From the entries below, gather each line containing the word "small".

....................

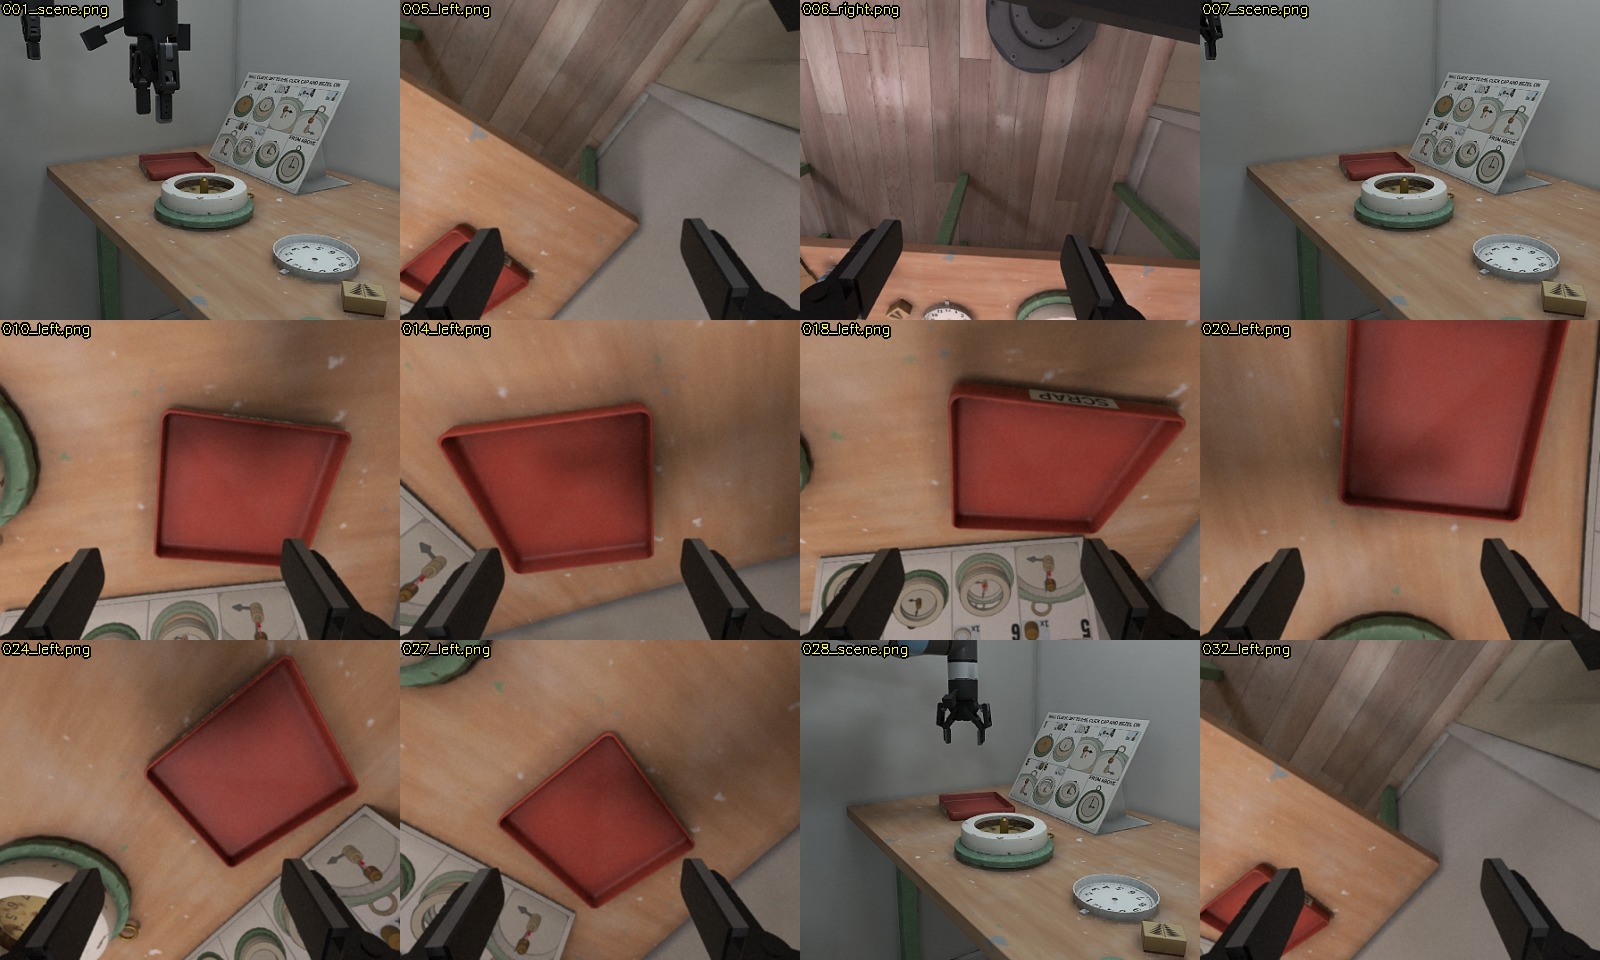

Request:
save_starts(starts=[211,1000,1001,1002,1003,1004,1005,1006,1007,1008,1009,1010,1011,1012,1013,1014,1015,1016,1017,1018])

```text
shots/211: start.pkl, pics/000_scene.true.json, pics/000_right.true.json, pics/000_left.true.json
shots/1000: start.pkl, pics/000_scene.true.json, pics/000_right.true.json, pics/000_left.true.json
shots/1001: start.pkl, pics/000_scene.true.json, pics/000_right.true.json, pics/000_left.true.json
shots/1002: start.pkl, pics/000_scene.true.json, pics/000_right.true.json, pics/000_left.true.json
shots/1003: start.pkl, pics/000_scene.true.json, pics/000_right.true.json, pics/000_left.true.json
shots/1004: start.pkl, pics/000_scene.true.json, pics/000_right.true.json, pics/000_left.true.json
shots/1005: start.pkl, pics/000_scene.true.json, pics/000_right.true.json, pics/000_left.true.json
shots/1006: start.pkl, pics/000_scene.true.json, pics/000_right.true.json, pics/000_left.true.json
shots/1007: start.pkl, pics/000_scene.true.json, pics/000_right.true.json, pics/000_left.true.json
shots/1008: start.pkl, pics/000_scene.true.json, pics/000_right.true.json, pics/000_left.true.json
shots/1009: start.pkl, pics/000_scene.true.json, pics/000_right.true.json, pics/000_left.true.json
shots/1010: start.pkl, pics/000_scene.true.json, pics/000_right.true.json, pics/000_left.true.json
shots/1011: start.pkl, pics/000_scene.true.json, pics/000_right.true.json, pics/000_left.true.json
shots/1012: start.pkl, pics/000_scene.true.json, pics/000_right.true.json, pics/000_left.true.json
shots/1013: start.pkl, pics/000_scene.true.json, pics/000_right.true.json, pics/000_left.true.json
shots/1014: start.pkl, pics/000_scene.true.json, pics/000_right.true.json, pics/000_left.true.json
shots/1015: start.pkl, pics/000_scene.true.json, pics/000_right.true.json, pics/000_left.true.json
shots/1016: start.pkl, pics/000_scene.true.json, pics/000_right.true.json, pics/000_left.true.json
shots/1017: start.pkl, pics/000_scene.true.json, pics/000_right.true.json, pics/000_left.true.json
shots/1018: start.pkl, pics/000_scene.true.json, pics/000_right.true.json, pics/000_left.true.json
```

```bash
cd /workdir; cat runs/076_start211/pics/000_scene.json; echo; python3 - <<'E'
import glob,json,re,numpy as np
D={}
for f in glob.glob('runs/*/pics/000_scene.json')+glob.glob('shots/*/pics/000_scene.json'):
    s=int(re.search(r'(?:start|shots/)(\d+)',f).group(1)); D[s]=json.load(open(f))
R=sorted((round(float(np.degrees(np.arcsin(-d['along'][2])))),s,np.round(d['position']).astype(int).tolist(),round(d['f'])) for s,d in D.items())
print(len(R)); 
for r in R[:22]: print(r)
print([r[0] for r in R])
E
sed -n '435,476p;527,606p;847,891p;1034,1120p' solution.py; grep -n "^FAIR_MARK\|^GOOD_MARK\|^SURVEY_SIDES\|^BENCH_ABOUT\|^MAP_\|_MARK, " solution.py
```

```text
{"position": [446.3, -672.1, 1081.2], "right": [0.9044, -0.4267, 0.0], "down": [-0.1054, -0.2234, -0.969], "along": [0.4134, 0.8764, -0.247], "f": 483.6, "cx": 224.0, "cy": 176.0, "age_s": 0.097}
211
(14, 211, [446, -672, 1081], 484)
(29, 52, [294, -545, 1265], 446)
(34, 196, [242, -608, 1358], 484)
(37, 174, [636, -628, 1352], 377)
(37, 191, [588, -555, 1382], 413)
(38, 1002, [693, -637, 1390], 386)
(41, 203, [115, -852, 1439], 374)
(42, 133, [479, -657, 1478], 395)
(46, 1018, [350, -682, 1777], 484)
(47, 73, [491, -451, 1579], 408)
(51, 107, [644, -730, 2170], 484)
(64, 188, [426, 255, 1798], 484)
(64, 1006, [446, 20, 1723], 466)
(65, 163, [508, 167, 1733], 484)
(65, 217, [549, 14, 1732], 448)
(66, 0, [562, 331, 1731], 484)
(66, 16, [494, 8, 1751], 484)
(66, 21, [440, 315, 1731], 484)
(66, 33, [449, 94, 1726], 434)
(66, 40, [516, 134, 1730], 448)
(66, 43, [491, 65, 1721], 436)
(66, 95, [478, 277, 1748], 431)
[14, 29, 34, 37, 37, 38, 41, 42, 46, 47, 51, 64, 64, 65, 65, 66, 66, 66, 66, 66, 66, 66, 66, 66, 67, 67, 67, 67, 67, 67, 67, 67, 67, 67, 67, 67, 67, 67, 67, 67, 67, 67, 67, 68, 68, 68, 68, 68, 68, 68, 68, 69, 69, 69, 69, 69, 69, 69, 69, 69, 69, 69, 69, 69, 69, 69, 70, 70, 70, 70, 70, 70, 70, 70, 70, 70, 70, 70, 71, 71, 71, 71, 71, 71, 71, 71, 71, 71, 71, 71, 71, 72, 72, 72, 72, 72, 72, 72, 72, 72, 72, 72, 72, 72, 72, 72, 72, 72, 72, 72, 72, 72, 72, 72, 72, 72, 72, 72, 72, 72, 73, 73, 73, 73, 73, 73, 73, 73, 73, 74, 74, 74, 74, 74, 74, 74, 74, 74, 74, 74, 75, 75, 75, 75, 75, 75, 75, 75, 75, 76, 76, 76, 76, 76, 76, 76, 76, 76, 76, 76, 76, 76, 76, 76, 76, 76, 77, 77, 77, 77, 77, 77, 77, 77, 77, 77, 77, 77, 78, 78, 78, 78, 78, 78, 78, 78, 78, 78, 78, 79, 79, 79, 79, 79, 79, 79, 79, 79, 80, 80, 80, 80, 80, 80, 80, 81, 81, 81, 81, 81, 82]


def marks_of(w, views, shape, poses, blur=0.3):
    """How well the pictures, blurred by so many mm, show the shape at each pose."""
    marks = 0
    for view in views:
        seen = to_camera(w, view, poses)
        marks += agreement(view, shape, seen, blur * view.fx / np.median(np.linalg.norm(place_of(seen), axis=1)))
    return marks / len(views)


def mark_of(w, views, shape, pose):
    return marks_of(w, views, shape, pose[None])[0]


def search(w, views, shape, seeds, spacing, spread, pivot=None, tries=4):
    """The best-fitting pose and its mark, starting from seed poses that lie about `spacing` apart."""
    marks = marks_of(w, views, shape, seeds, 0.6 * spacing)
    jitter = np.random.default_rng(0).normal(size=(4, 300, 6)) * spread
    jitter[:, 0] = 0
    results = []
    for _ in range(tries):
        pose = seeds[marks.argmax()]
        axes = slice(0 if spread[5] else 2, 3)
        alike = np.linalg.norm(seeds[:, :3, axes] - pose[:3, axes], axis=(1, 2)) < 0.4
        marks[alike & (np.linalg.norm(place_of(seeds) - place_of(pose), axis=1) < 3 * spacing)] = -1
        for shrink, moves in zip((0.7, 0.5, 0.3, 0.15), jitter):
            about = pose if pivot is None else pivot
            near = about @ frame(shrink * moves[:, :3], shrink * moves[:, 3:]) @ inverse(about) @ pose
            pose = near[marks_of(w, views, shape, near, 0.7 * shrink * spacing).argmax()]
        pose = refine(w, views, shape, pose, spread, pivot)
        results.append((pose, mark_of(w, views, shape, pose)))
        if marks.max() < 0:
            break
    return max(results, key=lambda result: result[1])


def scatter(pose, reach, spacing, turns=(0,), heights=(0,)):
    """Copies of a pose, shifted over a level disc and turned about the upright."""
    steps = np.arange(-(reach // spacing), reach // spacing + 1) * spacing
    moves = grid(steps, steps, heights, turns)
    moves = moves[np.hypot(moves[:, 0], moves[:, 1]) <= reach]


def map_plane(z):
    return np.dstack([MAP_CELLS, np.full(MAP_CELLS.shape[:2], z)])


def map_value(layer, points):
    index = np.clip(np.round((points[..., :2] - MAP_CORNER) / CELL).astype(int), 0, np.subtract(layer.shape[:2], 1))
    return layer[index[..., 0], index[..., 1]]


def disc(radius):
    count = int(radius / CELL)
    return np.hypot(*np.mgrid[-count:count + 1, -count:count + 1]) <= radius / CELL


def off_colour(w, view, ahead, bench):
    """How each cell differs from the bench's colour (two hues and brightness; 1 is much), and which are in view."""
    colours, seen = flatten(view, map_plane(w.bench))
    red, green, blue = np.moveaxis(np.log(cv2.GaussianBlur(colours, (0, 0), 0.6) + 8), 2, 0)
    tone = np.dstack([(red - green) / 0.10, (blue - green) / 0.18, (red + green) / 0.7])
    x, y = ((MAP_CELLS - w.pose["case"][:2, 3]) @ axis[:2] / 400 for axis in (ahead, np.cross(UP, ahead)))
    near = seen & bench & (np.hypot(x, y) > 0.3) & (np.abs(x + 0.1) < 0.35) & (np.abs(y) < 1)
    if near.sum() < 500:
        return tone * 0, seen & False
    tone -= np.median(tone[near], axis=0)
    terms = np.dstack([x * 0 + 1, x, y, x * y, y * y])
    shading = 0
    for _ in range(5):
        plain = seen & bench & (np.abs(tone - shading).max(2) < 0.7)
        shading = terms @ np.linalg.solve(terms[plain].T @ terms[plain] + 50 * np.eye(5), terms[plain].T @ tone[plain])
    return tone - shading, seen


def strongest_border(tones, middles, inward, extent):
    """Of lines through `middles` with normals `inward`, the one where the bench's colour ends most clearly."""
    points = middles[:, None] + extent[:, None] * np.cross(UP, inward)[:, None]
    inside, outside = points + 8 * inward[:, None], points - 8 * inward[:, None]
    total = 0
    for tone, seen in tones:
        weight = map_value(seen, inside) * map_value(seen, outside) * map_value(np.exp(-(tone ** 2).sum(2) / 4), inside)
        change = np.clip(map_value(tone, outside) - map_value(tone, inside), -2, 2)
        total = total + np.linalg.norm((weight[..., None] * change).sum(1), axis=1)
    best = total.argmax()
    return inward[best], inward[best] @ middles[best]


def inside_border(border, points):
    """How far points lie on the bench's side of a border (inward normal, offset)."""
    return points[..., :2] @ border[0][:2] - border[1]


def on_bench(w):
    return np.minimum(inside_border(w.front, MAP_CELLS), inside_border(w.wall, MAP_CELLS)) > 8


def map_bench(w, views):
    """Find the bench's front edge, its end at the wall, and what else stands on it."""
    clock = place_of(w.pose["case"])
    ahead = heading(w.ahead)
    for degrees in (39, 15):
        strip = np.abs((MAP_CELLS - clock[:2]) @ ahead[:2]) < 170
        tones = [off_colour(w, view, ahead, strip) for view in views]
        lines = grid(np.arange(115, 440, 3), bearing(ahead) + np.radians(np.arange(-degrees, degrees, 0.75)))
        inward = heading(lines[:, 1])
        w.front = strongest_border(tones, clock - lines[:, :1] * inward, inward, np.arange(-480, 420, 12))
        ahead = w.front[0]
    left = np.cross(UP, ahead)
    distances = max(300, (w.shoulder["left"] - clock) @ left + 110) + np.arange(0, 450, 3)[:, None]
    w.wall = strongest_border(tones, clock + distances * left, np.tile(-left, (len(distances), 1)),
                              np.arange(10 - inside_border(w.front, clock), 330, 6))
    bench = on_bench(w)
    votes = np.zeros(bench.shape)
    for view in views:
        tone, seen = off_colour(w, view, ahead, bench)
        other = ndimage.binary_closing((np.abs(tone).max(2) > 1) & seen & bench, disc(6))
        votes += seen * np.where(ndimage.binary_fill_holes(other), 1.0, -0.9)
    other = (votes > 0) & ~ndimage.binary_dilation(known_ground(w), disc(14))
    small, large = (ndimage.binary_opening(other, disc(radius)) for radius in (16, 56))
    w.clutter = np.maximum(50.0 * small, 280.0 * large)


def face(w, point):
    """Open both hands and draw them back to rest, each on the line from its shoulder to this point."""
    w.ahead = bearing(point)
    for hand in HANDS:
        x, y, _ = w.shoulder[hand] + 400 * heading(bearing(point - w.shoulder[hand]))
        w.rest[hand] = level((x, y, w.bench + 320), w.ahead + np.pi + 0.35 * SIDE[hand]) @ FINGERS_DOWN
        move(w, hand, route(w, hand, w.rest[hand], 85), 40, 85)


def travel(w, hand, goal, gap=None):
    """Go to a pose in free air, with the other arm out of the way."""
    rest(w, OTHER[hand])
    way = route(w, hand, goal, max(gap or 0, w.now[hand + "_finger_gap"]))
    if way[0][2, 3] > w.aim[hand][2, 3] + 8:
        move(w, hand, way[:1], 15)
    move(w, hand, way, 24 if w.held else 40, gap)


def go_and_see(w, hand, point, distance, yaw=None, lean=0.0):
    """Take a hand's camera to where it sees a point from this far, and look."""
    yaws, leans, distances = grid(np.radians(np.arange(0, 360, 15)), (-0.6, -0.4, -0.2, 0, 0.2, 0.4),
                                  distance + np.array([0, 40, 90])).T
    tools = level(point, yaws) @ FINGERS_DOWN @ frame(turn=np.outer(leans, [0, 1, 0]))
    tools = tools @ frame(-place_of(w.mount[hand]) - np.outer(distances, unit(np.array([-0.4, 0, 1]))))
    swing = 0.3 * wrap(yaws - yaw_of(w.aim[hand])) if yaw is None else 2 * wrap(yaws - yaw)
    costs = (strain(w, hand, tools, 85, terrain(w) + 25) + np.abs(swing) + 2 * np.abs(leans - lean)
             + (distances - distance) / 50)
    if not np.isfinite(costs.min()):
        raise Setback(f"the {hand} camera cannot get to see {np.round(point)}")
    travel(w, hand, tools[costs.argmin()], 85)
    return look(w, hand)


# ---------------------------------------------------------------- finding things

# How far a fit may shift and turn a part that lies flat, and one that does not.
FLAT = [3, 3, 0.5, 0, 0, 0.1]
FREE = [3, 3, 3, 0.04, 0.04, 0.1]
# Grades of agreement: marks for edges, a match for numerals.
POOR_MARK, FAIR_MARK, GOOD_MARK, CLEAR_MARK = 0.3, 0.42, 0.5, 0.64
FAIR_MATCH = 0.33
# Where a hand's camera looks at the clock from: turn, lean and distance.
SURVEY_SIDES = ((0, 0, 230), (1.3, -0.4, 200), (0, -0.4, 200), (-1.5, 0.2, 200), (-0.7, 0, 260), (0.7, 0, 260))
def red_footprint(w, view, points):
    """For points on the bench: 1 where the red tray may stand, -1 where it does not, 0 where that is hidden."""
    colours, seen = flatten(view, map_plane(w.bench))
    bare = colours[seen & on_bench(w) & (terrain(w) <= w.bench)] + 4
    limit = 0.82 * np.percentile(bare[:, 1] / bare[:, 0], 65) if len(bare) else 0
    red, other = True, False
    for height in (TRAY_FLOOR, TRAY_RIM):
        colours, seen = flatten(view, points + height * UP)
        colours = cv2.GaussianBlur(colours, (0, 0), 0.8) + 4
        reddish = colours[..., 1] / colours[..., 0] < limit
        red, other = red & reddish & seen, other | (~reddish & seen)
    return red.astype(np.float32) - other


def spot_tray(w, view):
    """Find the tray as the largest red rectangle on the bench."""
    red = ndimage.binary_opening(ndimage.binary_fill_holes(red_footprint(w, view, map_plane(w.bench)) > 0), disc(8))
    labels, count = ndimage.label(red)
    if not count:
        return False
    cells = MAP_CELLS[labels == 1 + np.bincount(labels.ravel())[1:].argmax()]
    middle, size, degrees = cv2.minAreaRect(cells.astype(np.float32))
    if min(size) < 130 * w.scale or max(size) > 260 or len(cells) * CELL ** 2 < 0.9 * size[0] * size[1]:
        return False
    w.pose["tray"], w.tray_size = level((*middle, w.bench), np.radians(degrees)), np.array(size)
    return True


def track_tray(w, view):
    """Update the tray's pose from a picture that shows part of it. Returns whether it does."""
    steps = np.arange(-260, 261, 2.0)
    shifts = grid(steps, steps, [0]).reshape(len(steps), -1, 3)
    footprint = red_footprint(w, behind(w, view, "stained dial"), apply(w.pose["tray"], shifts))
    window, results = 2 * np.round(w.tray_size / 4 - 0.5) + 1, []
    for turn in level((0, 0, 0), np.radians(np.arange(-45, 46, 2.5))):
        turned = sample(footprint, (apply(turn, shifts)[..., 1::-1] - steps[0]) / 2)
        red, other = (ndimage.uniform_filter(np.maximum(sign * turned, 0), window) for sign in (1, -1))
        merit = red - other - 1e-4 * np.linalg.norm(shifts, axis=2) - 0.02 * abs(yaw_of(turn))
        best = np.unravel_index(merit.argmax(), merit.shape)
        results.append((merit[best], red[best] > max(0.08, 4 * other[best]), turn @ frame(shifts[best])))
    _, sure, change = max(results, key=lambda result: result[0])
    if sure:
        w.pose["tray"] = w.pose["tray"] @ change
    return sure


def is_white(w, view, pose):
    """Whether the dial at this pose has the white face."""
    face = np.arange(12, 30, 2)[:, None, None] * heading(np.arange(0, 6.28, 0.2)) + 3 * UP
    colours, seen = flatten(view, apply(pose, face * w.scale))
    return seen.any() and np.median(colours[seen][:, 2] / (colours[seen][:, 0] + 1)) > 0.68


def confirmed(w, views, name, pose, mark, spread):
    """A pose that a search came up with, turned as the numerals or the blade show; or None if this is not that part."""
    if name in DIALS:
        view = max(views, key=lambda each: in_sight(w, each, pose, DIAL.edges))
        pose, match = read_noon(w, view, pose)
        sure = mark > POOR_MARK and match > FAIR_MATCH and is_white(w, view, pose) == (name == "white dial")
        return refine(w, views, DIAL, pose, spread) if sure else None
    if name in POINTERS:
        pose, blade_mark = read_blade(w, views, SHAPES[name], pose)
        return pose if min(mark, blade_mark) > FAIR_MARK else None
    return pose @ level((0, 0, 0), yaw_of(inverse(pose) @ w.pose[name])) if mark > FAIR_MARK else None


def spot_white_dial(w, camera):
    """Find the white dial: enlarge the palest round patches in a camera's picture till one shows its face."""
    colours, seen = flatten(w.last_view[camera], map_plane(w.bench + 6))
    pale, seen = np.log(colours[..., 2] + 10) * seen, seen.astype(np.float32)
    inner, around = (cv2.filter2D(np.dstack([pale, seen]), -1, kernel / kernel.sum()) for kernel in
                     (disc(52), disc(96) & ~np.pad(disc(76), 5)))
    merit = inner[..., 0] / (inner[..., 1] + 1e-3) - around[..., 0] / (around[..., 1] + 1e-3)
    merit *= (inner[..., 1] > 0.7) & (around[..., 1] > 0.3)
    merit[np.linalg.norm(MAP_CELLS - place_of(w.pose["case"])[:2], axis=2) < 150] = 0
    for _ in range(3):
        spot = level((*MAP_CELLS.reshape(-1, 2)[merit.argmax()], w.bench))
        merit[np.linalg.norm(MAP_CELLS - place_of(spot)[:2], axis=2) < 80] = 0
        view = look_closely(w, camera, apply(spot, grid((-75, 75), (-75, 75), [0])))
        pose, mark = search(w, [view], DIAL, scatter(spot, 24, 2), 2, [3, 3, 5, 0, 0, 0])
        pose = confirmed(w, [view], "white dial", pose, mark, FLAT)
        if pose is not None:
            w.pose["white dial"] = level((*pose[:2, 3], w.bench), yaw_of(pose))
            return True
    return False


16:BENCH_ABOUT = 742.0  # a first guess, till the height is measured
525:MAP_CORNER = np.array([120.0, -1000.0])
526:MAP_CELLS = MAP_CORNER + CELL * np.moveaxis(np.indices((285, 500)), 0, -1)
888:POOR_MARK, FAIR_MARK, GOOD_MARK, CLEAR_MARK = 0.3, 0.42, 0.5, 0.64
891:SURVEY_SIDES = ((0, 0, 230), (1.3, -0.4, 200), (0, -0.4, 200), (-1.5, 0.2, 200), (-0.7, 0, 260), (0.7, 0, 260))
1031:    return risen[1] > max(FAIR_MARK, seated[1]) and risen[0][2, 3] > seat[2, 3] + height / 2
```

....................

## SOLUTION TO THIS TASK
    small, large = (ndimage.binary_opening(other, disc(radius)) for radius in (16, 56))
    w.clutter = np.maximum(50.0 * small, 280.0 * large)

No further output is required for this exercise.